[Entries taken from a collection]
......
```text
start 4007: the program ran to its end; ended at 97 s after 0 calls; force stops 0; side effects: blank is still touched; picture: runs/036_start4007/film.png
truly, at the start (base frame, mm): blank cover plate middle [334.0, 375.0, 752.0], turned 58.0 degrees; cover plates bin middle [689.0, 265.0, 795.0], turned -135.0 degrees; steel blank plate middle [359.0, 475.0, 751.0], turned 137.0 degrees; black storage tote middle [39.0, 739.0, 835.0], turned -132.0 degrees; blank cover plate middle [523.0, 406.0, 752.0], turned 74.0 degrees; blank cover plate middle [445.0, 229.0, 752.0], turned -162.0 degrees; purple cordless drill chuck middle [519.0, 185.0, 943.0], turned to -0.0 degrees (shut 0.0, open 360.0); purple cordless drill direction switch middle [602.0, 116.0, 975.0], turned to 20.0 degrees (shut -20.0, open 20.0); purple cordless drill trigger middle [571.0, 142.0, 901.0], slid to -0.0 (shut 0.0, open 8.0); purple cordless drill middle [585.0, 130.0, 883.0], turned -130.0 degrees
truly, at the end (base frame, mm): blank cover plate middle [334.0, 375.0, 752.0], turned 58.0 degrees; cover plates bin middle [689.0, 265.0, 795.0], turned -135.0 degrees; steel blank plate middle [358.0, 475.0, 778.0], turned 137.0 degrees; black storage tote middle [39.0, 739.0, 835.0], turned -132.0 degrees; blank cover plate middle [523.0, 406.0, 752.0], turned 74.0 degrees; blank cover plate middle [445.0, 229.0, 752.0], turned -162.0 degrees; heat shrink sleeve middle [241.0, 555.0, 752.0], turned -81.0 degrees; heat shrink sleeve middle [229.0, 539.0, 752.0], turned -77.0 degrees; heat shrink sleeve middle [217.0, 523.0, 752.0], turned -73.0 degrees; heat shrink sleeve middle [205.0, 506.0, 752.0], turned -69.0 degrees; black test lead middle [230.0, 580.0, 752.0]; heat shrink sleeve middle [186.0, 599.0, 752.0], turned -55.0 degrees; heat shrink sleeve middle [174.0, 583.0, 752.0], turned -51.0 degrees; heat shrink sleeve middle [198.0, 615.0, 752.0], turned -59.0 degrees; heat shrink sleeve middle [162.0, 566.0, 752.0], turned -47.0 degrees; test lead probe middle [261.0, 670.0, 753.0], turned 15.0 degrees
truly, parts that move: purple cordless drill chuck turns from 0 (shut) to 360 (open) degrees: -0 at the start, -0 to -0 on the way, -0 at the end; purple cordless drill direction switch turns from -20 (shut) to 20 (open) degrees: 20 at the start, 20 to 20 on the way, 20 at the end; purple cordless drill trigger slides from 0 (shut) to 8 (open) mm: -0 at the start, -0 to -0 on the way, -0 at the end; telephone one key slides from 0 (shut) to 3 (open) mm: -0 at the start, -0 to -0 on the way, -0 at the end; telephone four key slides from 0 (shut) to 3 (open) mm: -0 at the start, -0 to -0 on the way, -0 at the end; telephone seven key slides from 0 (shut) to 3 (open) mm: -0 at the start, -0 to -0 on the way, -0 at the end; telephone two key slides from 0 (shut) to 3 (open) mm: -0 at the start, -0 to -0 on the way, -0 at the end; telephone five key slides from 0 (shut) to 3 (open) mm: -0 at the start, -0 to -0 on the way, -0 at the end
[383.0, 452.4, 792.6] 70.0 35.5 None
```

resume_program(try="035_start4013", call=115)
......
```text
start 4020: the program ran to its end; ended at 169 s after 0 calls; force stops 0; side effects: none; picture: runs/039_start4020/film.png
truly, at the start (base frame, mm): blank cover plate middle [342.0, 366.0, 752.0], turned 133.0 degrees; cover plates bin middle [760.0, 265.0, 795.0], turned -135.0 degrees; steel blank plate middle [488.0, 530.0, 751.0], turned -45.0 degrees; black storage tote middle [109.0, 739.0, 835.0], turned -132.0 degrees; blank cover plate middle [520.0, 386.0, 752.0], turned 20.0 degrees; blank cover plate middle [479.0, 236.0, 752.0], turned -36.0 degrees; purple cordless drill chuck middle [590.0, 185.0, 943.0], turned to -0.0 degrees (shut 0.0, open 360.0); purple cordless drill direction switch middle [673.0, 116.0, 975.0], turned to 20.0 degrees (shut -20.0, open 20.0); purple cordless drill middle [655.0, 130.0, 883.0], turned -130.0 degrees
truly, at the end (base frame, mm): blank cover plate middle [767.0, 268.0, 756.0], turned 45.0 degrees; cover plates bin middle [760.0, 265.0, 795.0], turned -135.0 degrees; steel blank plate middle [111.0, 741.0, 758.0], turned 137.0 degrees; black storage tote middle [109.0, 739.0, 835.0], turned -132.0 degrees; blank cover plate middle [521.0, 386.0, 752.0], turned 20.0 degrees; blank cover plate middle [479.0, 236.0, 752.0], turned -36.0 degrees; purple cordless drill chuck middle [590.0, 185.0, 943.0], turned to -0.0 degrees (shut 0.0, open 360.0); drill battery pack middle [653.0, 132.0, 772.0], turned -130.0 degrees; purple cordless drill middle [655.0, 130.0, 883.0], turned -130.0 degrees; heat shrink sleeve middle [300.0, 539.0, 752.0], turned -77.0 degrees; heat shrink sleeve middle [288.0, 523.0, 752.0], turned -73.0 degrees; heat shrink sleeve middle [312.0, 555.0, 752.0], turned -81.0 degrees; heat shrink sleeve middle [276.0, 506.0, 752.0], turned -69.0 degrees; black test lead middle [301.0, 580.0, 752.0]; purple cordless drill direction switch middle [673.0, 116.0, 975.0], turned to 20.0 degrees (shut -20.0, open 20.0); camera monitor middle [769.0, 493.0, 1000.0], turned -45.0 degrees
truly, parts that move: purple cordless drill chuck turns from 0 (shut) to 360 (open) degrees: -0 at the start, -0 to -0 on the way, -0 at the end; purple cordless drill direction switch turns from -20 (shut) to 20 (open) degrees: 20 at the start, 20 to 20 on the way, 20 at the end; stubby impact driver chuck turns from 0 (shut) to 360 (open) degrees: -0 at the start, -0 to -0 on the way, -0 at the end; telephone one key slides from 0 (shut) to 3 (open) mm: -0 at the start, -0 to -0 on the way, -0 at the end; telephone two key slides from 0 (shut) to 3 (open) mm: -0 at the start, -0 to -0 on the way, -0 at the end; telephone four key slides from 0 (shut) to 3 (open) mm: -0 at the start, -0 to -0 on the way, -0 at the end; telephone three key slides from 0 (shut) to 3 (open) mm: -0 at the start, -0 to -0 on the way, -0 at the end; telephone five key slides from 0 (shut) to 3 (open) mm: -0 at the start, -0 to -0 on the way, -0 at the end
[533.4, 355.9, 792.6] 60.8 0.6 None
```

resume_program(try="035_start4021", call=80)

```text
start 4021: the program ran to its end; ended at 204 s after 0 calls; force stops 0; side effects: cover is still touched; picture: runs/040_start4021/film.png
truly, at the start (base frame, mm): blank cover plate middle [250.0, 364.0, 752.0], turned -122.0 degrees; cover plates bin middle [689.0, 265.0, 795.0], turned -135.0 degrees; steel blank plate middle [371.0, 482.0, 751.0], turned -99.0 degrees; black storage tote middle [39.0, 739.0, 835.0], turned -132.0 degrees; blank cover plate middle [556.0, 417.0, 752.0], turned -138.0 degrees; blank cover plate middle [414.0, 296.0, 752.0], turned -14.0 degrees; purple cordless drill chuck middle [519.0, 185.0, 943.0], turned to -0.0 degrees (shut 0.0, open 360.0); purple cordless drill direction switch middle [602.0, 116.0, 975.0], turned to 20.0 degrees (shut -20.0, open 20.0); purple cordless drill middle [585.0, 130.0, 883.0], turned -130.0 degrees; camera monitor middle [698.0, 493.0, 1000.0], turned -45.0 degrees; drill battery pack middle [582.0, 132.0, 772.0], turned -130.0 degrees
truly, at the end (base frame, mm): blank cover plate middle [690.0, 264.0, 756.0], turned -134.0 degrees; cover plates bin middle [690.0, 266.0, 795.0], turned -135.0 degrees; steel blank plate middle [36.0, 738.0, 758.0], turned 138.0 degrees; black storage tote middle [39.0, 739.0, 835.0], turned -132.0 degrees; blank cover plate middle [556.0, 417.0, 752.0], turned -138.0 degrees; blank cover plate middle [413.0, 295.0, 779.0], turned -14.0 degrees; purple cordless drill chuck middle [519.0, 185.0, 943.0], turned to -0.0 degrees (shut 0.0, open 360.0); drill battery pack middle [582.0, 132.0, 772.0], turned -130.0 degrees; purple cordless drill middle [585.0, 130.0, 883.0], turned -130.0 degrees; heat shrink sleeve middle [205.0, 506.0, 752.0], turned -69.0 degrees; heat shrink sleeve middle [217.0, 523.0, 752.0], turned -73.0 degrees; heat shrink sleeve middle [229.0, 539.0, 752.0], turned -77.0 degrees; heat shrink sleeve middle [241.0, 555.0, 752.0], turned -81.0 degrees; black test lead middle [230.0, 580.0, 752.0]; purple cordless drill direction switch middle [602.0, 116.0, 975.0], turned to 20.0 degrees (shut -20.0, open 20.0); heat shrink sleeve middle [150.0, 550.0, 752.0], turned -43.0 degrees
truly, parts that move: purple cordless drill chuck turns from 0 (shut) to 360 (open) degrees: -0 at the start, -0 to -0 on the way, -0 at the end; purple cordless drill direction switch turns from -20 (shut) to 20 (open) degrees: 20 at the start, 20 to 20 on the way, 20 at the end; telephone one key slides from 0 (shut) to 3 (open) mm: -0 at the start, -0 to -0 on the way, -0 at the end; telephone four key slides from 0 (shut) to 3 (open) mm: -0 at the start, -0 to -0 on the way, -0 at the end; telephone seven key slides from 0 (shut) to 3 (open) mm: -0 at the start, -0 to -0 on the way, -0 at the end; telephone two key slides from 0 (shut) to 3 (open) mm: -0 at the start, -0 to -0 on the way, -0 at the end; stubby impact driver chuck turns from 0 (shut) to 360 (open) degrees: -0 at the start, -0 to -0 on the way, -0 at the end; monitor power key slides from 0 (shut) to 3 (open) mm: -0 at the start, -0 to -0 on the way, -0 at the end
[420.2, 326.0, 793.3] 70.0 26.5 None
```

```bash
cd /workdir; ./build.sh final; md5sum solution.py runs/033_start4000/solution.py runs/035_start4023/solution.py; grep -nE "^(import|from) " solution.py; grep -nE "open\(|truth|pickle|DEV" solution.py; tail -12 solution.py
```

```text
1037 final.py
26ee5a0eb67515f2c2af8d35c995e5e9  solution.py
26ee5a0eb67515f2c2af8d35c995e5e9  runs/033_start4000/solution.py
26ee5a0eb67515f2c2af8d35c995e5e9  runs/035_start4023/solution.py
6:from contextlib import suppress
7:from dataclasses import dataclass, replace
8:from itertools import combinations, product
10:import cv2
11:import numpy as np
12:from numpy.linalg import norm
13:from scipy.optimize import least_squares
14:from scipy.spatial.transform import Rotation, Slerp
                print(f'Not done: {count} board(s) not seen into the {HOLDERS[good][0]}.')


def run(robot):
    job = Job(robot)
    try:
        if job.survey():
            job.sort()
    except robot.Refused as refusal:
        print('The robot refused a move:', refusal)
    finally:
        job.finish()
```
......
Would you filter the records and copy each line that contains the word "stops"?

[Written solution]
start 4007: the program ran to its end; ended at 97 s after 0 calls; force stops 0; side effects: blank is still touched; picture: runs/036_start4007/film.png
start 4020: the program ran to its end; ended at 169 s after 0 calls; force stops 0; side effects: none; picture: runs/039_start4020/film.png
start 4021: the program ran to its end; ended at 204 s after 0 calls; force stops 0; side effects: cover is still touched; picture: runs/040_start4021/film.png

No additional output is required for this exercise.